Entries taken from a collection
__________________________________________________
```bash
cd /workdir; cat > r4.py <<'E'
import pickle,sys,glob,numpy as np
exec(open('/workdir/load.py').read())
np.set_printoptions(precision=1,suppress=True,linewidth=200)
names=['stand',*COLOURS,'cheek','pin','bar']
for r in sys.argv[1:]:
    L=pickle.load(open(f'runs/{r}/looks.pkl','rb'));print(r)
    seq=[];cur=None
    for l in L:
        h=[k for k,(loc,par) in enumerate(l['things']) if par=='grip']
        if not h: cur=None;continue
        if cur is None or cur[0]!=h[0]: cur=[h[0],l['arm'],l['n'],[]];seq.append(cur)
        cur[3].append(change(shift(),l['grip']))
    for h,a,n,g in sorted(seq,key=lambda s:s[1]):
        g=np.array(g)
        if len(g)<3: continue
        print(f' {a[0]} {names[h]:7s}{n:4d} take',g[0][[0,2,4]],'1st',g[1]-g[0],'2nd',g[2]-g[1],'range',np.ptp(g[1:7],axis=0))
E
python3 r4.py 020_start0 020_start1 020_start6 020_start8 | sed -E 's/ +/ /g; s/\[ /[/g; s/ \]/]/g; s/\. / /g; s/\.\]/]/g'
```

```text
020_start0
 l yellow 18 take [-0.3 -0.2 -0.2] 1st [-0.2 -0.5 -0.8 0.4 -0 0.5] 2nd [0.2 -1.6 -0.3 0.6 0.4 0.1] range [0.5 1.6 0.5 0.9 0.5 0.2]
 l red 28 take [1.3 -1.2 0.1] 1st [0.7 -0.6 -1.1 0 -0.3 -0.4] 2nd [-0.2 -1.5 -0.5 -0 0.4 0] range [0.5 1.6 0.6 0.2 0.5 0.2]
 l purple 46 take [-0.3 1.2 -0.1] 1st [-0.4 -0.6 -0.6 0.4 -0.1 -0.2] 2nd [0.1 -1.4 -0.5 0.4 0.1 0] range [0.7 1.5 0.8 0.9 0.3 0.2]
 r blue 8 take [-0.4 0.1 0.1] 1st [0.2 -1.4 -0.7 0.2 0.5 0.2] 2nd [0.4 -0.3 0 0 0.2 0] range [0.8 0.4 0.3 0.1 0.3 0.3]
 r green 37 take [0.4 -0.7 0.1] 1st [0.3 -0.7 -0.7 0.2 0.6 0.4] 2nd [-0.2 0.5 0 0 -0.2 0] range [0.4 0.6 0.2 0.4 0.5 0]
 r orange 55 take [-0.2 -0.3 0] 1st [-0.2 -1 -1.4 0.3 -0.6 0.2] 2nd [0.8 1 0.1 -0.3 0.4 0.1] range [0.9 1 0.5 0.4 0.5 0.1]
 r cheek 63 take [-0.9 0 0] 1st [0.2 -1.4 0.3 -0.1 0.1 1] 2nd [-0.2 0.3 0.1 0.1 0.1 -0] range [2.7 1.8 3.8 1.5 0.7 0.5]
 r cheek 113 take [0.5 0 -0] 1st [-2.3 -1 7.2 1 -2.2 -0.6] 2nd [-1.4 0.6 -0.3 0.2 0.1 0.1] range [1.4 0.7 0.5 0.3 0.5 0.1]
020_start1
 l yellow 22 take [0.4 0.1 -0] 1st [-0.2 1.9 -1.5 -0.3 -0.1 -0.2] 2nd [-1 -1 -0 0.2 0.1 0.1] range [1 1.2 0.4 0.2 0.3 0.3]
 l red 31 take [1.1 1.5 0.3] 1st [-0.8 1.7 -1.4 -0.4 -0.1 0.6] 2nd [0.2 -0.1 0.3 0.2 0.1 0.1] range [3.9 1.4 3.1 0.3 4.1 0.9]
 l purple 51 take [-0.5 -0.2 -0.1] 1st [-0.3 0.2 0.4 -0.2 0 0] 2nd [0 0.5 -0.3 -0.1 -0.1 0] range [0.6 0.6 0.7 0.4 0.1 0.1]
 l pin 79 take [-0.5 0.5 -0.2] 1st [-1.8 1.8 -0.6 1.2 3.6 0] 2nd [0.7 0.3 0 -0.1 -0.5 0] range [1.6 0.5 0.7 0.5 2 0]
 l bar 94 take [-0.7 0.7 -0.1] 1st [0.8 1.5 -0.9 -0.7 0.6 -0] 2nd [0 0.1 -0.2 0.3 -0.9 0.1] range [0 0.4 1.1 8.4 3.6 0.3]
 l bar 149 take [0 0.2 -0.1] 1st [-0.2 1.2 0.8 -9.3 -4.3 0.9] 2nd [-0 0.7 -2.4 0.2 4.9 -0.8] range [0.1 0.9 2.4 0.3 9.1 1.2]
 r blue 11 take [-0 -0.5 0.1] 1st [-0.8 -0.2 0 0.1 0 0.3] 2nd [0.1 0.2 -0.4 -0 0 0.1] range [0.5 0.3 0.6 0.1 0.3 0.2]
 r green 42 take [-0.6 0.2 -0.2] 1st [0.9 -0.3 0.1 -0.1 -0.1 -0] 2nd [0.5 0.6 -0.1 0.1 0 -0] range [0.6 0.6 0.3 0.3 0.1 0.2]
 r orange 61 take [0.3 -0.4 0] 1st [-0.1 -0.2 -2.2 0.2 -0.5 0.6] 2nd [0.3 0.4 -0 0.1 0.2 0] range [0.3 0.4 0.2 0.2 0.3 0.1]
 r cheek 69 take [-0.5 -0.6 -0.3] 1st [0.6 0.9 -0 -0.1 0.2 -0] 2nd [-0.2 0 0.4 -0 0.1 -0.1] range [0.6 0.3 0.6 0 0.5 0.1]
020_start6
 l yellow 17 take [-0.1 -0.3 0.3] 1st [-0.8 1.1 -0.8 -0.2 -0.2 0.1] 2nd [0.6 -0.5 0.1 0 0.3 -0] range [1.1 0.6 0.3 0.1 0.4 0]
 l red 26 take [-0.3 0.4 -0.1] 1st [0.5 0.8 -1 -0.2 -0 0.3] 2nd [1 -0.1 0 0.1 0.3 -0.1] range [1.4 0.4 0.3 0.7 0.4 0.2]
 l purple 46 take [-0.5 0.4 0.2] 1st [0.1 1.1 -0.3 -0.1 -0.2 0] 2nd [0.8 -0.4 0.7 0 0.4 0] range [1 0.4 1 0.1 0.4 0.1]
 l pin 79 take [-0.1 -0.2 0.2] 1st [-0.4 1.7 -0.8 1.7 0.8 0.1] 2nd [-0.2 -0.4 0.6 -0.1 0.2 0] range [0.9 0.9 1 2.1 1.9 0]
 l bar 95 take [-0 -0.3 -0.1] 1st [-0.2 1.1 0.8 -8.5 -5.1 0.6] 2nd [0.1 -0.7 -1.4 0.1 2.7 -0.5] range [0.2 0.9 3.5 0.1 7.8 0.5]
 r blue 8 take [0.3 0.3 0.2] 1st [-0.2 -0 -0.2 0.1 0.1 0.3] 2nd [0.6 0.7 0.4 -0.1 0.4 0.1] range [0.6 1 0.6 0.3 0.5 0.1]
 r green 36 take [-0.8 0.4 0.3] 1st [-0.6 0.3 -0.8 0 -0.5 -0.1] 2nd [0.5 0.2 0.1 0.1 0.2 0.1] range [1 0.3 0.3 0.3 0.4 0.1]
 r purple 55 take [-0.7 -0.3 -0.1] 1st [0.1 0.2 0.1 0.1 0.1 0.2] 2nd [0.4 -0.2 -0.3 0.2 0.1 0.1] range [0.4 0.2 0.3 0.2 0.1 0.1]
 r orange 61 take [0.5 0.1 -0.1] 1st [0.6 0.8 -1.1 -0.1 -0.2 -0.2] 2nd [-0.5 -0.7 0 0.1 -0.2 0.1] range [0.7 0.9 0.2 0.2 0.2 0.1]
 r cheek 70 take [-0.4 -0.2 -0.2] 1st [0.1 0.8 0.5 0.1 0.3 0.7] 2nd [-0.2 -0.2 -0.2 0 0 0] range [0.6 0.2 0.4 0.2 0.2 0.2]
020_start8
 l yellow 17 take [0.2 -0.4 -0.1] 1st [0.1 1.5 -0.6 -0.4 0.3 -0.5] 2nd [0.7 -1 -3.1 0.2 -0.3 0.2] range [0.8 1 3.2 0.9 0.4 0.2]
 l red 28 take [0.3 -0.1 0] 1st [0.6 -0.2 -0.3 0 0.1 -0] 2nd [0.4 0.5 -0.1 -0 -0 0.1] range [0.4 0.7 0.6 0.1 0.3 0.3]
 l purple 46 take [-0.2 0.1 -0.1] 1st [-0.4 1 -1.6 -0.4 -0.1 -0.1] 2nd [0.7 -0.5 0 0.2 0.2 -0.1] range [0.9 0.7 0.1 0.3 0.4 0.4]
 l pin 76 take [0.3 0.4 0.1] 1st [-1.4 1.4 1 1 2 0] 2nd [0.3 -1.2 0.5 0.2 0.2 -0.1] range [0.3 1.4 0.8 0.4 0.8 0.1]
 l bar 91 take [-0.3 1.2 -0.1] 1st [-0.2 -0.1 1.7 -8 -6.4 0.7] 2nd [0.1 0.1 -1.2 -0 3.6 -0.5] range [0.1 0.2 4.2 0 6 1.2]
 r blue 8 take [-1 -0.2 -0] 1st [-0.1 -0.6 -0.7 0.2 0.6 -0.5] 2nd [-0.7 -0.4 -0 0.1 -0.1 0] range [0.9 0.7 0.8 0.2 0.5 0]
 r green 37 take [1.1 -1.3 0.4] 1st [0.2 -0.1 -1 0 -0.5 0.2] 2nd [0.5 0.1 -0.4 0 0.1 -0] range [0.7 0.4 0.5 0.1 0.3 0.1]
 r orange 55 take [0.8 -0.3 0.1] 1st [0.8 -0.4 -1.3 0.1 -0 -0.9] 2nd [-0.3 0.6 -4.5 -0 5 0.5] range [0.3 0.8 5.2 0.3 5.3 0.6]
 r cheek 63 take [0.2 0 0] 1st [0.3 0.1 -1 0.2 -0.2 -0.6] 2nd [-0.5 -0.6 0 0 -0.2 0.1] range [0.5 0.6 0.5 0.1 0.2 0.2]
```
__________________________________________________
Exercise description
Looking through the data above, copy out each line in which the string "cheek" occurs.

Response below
names=['stand',*COLOURS,'cheek','pin','bar']
 r cheek 63 take [-0.9 0 0] 1st [0.2 -1.4 0.3 -0.1 0.1 1] 2nd [-0.2 0.3 0.1 0.1 0.1 -0] range [2.7 1.8 3.8 1.5 0.7 0.5]
 r cheek 113 take [0.5 0 -0] 1st [-2.3 -1 7.2 1 -2.2 -0.6] 2nd [-1.4 0.6 -0.3 0.2 0.1 0.1] range [1.4 0.7 0.5 0.3 0.5 0.1]
 r cheek 69 take [-0.5 -0.6 -0.3] 1st [0.6 0.9 -0 -0.1 0.2 -0] 2nd [-0.2 0 0.4 -0 0.1 -0.1] range [0.6 0.3 0.6 0 0.5 0.1]
 r cheek 70 take [-0.4 -0.2 -0.2] 1st [0.1 0.8 0.5 0.1 0.3 0.7] 2nd [-0.2 -0.2 -0.2 0 0 0] range [0.6 0.2 0.4 0.2 0.2 0.2]
 r cheek 63 take [0.2 0 0] 1st [0.3 0.1 -1 0.2 -0.2 -0.6] 2nd [-0.5 -0.6 0 0 -0.2 0.1] range [0.5 0.6 0.5 0.1 0.2 0.2]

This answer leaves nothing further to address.